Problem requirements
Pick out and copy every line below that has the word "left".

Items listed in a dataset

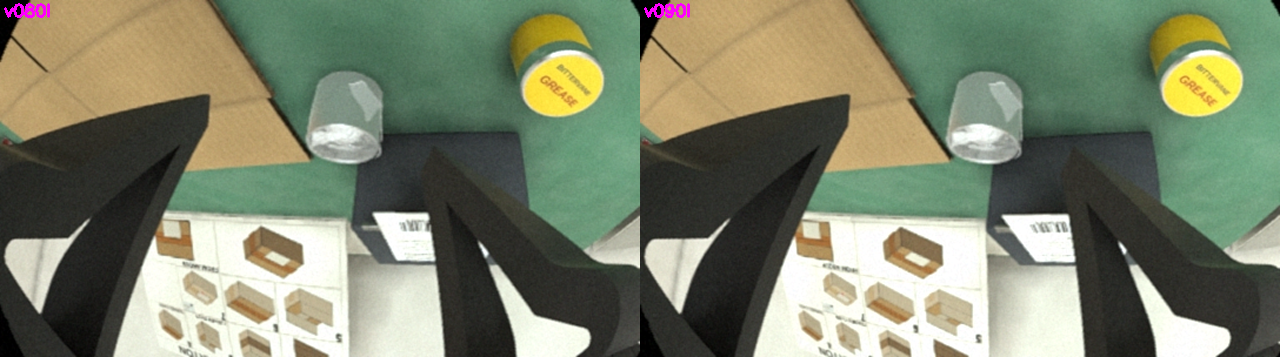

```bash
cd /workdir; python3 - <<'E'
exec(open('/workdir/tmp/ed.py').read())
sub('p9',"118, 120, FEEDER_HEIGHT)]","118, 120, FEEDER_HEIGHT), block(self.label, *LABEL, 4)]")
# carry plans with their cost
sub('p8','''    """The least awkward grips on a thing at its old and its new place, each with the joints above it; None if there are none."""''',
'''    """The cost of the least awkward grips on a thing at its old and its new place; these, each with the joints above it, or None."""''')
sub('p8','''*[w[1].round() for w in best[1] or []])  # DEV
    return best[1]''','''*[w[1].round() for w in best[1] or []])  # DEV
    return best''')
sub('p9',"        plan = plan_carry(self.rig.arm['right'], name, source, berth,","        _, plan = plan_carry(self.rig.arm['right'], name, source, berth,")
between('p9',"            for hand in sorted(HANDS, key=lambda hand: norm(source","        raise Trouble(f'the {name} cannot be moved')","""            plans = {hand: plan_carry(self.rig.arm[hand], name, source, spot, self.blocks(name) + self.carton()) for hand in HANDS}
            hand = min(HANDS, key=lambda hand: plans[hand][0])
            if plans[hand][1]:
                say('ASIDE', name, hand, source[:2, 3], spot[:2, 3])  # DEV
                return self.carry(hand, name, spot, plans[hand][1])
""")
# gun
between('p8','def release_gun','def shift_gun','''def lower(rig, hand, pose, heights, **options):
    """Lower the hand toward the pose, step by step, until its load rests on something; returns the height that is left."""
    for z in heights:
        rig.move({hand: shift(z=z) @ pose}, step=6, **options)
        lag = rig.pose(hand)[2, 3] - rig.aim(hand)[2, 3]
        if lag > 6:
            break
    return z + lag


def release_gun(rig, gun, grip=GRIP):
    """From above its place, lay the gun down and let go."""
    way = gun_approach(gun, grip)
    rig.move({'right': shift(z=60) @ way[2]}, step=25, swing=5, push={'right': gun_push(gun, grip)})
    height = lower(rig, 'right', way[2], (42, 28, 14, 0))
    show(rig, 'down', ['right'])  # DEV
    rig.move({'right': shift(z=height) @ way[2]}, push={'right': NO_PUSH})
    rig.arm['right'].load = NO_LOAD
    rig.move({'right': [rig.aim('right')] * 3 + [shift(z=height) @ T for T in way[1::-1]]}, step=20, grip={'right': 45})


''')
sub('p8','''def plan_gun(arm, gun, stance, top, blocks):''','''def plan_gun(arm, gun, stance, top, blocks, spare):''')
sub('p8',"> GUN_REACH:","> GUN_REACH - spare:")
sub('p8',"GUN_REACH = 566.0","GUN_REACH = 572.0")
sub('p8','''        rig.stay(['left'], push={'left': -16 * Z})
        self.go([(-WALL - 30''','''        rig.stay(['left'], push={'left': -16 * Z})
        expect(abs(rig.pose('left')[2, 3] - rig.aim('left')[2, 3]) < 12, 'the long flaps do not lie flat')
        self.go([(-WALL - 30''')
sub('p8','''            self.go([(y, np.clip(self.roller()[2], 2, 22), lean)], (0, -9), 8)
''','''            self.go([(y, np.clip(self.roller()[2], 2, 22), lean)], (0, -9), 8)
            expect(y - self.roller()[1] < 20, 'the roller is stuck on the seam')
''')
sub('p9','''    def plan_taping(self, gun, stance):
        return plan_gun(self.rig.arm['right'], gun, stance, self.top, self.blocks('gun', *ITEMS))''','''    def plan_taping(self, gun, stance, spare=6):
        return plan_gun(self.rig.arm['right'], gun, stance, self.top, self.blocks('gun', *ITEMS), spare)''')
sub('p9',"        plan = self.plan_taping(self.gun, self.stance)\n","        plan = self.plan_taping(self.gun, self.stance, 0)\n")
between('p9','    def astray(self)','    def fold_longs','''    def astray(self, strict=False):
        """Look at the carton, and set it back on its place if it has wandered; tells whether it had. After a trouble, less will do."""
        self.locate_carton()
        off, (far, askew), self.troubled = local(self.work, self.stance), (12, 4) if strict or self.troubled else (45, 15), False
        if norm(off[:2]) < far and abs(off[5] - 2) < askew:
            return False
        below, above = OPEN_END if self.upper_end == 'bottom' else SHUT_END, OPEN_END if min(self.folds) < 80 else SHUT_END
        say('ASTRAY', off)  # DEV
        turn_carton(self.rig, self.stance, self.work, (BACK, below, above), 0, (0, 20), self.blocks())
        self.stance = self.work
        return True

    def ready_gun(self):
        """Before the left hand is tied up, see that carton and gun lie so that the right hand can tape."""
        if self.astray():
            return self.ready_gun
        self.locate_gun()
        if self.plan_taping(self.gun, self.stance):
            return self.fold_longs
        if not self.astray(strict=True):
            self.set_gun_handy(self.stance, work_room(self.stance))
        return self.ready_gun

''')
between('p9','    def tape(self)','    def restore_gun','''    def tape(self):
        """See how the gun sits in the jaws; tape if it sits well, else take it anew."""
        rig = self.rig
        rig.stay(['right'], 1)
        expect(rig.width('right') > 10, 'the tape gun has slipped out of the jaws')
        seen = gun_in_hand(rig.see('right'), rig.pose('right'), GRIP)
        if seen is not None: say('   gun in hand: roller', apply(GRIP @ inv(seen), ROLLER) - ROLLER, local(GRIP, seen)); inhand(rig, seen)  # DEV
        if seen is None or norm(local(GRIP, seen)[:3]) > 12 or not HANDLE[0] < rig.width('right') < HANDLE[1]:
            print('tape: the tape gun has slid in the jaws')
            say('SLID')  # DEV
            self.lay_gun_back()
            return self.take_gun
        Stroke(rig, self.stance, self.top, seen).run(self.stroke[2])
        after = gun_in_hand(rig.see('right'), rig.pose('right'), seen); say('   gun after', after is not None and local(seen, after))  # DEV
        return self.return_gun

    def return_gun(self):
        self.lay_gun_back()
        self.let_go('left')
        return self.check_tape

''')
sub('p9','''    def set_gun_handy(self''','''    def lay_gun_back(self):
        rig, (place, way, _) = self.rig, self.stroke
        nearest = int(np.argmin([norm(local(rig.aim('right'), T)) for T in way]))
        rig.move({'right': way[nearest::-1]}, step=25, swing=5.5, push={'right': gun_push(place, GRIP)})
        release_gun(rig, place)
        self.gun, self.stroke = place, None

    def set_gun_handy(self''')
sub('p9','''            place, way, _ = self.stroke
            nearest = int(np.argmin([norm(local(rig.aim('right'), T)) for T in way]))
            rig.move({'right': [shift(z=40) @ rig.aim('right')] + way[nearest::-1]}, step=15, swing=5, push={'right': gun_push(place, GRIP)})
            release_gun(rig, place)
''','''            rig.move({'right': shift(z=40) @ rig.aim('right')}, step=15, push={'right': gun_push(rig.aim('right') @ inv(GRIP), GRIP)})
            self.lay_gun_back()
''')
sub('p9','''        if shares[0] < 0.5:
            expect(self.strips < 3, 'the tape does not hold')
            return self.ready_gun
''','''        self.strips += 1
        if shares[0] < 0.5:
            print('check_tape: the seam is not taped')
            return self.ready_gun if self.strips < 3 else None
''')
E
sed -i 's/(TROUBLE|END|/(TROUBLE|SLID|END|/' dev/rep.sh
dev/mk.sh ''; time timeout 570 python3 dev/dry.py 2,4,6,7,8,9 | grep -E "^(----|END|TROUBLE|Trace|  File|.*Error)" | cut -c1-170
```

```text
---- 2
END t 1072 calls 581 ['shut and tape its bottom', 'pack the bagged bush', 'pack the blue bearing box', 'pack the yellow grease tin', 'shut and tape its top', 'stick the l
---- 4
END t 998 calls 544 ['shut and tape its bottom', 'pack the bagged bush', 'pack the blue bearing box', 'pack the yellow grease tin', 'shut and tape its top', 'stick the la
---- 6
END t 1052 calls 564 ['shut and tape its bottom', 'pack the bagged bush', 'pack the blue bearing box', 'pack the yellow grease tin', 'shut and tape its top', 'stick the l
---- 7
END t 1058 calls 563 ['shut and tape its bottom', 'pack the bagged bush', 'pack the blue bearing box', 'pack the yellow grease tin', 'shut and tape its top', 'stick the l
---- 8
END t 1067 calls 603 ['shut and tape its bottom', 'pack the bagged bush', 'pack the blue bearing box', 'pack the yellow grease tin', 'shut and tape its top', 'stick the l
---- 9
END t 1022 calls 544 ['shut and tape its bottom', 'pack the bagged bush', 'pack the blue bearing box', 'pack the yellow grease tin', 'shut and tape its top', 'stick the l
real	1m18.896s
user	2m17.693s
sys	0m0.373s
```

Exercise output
    """Lower the hand toward the pose, step by step, until its load rests on something; returns the height that is left."""
sub('p8','''        rig.stay(['left'], push={'left': -16 * Z})
        self.go([(-WALL - 30''','''        rig.stay(['left'], push={'left': -16 * Z})
        expect(abs(rig.pose('left')[2, 3] - rig.aim('left')[2, 3]) < 12, 'the long flaps do not lie flat')
        """Before the left hand is tied up, see that carton and gun lie so that the right hand can tape."""
        self.let_go('left')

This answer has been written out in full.